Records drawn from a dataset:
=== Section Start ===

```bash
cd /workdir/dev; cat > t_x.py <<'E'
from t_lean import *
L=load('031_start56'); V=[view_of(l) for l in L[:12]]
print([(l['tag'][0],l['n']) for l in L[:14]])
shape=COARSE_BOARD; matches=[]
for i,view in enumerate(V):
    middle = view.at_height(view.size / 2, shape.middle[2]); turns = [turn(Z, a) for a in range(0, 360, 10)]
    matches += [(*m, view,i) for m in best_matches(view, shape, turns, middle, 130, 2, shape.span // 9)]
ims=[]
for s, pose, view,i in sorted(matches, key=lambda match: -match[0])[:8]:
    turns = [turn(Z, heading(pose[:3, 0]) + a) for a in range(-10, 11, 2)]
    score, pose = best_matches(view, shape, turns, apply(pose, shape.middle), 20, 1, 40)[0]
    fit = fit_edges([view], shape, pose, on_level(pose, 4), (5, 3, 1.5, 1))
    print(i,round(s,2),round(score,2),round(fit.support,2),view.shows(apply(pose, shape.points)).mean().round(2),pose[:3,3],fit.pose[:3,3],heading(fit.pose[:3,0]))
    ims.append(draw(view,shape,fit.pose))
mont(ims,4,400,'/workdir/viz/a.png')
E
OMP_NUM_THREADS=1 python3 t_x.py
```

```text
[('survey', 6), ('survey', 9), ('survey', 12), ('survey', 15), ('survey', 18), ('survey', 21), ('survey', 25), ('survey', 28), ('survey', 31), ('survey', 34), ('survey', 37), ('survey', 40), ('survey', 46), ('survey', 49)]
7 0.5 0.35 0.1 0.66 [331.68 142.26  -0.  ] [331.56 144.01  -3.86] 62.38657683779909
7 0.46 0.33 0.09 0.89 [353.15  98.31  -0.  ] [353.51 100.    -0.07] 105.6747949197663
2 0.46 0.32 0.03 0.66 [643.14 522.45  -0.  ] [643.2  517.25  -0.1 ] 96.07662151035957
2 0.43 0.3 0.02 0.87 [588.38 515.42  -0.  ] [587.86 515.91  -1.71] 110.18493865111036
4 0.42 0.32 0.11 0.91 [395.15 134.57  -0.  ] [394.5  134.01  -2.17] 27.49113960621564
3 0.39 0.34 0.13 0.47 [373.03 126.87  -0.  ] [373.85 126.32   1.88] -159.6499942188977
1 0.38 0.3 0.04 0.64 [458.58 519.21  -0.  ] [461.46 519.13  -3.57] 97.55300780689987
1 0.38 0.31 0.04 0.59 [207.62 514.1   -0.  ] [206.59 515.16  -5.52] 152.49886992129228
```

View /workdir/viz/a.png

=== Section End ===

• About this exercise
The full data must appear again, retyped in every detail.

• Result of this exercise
```bash
cd /workdir/dev; cat > t_x.py <<'E'
from t_lean import *
L=load('031_start56'); V=[view_of(l) for l in L[:12]]
print([(l['tag'][0],l['n']) for l in L[:14]])
shape=COARSE_BOARD; matches=[]
for i,view in enumerate(V):
    middle = view.at_height(view.size / 2, shape.middle[2]); turns = [turn(Z, a) for a in range(0, 360, 10)]
    matches += [(*m, view,i) for m in best_matches(view, shape, turns, middle, 130, 2, shape.span // 9)]
ims=[]
for s, pose, view,i in sorted(matches, key=lambda match: -match[0])[:8]:
    turns = [turn(Z, heading(pose[:3, 0]) + a) for a in range(-10, 11, 2)]
    score, pose = best_matches(view, shape, turns, apply(pose, shape.middle), 20, 1, 40)[0]
    fit = fit_edges([view], shape, pose, on_level(pose, 4), (5, 3, 1.5, 1))
    print(i,round(s,2),round(score,2),round(fit.support,2),view.shows(apply(pose, shape.points)).mean().round(2),pose[:3,3],fit.pose[:3,3],heading(fit.pose[:3,0]))
    ims.append(draw(view,shape,fit.pose))
mont(ims,4,400,'/workdir/viz/a.png')
E
OMP_NUM_THREADS=1 python3 t_x.py
```

```text
[('survey', 6), ('survey', 9), ('survey', 12), ('survey', 15), ('survey', 18), ('survey', 21), ('survey', 25), ('survey', 28), ('survey', 31), ('survey', 34), ('survey', 37), ('survey', 40), ('survey', 46), ('survey', 49)]
7 0.5 0.35 0.1 0.66 [331.68 142.26  -0.  ] [331.56 144.01  -3.86] 62.38657683779909
7 0.46 0.33 0.09 0.89 [353.15  98.31  -0.  ] [353.51 100.    -0.07] 105.6747949197663
2 0.46 0.32 0.03 0.66 [643.14 522.45  -0.  ] [643.2  517.25  -0.1 ] 96.07662151035957
2 0.43 0.3 0.02 0.87 [588.38 515.42  -0.  ] [587.86 515.91  -1.71] 110.18493865111036
4 0.42 0.32 0.11 0.91 [395.15 134.57  -0.  ] [394.5  134.01  -2.17] 27.49113960621564
3 0.39 0.34 0.13 0.47 [373.03 126.87  -0.  ] [373.85 126.32   1.88] -159.6499942188977
1 0.38 0.3 0.04 0.64 [458.58 519.21  -0.  ] [461.46 519.13  -3.57] 97.55300780689987
1 0.38 0.31 0.04 0.59 [207.62 514.1   -0.  ] [206.59 515.16  -5.52] 152.49886992129228
```

View /workdir/viz/a.png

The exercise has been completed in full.